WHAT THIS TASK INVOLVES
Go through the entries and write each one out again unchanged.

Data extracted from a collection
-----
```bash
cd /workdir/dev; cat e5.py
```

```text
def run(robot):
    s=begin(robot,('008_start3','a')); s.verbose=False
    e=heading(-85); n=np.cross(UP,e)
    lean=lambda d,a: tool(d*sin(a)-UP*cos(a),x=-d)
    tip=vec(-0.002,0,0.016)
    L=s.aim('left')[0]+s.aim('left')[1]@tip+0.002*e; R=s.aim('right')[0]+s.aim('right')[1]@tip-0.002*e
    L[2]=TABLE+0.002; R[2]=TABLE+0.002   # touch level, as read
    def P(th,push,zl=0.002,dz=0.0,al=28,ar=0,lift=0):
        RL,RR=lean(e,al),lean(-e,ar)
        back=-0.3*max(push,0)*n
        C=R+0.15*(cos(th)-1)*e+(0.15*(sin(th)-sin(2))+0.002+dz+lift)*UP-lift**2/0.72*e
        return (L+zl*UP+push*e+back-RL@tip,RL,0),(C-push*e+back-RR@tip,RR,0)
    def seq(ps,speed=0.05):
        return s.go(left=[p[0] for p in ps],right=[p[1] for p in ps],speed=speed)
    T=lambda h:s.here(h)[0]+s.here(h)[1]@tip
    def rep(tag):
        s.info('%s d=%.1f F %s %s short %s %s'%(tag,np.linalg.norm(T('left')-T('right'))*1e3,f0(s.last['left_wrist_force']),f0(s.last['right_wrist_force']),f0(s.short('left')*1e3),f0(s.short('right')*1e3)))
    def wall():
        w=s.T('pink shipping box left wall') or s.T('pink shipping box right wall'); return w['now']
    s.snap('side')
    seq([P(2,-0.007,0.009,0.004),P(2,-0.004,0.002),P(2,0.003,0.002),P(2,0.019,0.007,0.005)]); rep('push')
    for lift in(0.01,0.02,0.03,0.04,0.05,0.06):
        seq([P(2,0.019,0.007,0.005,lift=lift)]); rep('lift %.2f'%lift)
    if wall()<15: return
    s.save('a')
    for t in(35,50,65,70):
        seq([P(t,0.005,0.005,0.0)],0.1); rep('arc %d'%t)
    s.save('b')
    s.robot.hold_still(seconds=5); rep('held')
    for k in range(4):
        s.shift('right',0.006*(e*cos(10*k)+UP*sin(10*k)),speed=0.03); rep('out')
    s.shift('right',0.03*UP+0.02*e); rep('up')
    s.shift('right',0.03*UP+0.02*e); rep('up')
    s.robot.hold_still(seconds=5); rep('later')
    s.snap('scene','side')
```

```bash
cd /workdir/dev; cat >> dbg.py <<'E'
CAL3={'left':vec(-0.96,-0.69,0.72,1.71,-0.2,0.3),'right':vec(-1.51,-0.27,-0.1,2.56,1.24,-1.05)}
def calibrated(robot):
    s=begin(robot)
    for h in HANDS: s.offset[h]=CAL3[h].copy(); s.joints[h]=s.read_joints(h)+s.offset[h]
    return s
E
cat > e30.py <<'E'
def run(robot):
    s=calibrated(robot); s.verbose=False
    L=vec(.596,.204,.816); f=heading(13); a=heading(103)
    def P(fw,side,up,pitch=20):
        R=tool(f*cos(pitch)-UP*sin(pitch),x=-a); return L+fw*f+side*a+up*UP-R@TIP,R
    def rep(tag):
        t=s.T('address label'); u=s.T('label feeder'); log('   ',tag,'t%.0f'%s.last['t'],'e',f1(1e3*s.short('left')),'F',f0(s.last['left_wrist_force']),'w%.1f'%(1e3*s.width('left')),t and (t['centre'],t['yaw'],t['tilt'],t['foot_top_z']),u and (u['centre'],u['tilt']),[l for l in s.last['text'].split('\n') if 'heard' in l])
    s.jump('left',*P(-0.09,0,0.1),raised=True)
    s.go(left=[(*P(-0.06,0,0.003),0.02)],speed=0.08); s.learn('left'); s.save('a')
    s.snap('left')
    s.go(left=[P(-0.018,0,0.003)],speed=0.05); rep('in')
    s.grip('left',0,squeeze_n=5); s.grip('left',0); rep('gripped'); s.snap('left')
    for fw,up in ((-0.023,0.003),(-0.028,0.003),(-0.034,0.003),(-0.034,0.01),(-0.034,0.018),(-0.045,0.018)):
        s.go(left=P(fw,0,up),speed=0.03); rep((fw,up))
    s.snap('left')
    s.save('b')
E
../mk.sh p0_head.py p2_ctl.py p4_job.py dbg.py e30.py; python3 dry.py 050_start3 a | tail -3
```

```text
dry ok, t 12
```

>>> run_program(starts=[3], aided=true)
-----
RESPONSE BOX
```bash
cd /workdir/dev; cat e5.py
```

```text
def run(robot):
    s=begin(robot,('008_start3','a')); s.verbose=False
    e=heading(-85); n=np.cross(UP,e)
    lean=lambda d,a: tool(d*sin(a)-UP*cos(a),x=-d)
    tip=vec(-0.002,0,0.016)
    L=s.aim('left')[0]+s.aim('left')[1]@tip+0.002*e; R=s.aim('right')[0]+s.aim('right')[1]@tip-0.002*e
    L[2]=TABLE+0.002; R[2]=TABLE+0.002   # touch level, as read
    def P(th,push,zl=0.002,dz=0.0,al=28,ar=0,lift=0):
        RL,RR=lean(e,al),lean(-e,ar)
        back=-0.3*max(push,0)*n
        C=R+0.15*(cos(th)-1)*e+(0.15*(sin(th)-sin(2))+0.002+dz+lift)*UP-lift**2/0.72*e
        return (L+zl*UP+push*e+back-RL@tip,RL,0),(C-push*e+back-RR@tip,RR,0)
    def seq(ps,speed=0.05):
        return s.go(left=[p[0] for p in ps],right=[p[1] for p in ps],speed=speed)
    T=lambda h:s.here(h)[0]+s.here(h)[1]@tip
    def rep(tag):
        s.info('%s d=%.1f F %s %s short %s %s'%(tag,np.linalg.norm(T('left')-T('right'))*1e3,f0(s.last['left_wrist_force']),f0(s.last['right_wrist_force']),f0(s.short('left')*1e3),f0(s.short('right')*1e3)))
    def wall():
        w=s.T('pink shipping box left wall') or s.T('pink shipping box right wall'); return w['now']
    s.snap('side')
    seq([P(2,-0.007,0.009,0.004),P(2,-0.004,0.002),P(2,0.003,0.002),P(2,0.019,0.007,0.005)]); rep('push')
    for lift in(0.01,0.02,0.03,0.04,0.05,0.06):
        seq([P(2,0.019,0.007,0.005,lift=lift)]); rep('lift %.2f'%lift)
    if wall()<15: return
    s.save('a')
    for t in(35,50,65,70):
        seq([P(t,0.005,0.005,0.0)],0.1); rep('arc %d'%t)
    s.save('b')
    s.robot.hold_still(seconds=5); rep('held')
    for k in range(4):
        s.shift('right',0.006*(e*cos(10*k)+UP*sin(10*k)),speed=0.03); rep('out')
    s.shift('right',0.03*UP+0.02*e); rep('up')
    s.shift('right',0.03*UP+0.02*e); rep('up')
    s.robot.hold_still(seconds=5); rep('later')
    s.snap('scene','side')
```

```bash
cd /workdir/dev; cat >> dbg.py <<'E'
CAL3={'left':vec(-0.96,-0.69,0.72,1.71,-0.2,0.3),'right':vec(-1.51,-0.27,-0.1,2.56,1.24,-1.05)}
def calibrated(robot):
    s=begin(robot)
    for h in HANDS: s.offset[h]=CAL3[h].copy(); s.joints[h]=s.read_joints(h)+s.offset[h]
    return s
E
cat > e30.py <<'E'
def run(robot):
    s=calibrated(robot); s.verbose=False
    L=vec(.596,.204,.816); f=heading(13); a=heading(103)
    def P(fw,side,up,pitch=20):
        R=tool(f*cos(pitch)-UP*sin(pitch),x=-a); return L+fw*f+side*a+up*UP-R@TIP,R
    def rep(tag):
        t=s.T('address label'); u=s.T('label feeder'); log('   ',tag,'t%.0f'%s.last['t'],'e',f1(1e3*s.short('left')),'F',f0(s.last['left_wrist_force']),'w%.1f'%(1e3*s.width('left')),t and (t['centre'],t['yaw'],t['tilt'],t['foot_top_z']),u and (u['centre'],u['tilt']),[l for l in s.last['text'].split('\n') if 'heard' in l])
    s.jump('left',*P(-0.09,0,0.1),raised=True)
    s.go(left=[(*P(-0.06,0,0.003),0.02)],speed=0.08); s.learn('left'); s.save('a')
    s.snap('left')
    s.go(left=[P(-0.018,0,0.003)],speed=0.05); rep('in')
    s.grip('left',0,squeeze_n=5); s.grip('left',0); rep('gripped'); s.snap('left')
    for fw,up in ((-0.023,0.003),(-0.028,0.003),(-0.034,0.003),(-0.034,0.01),(-0.034,0.018),(-0.045,0.018)):
        s.go(left=P(fw,0,up),speed=0.03); rep((fw,up))
    s.snap('left')
    s.save('b')
E
../mk.sh p0_head.py p2_ctl.py p4_job.py dbg.py e30.py; python3 dry.py 050_start3 a | tail -3
```

```text
dry ok, t 12
```

>>> run_program(starts=[3], aided=true)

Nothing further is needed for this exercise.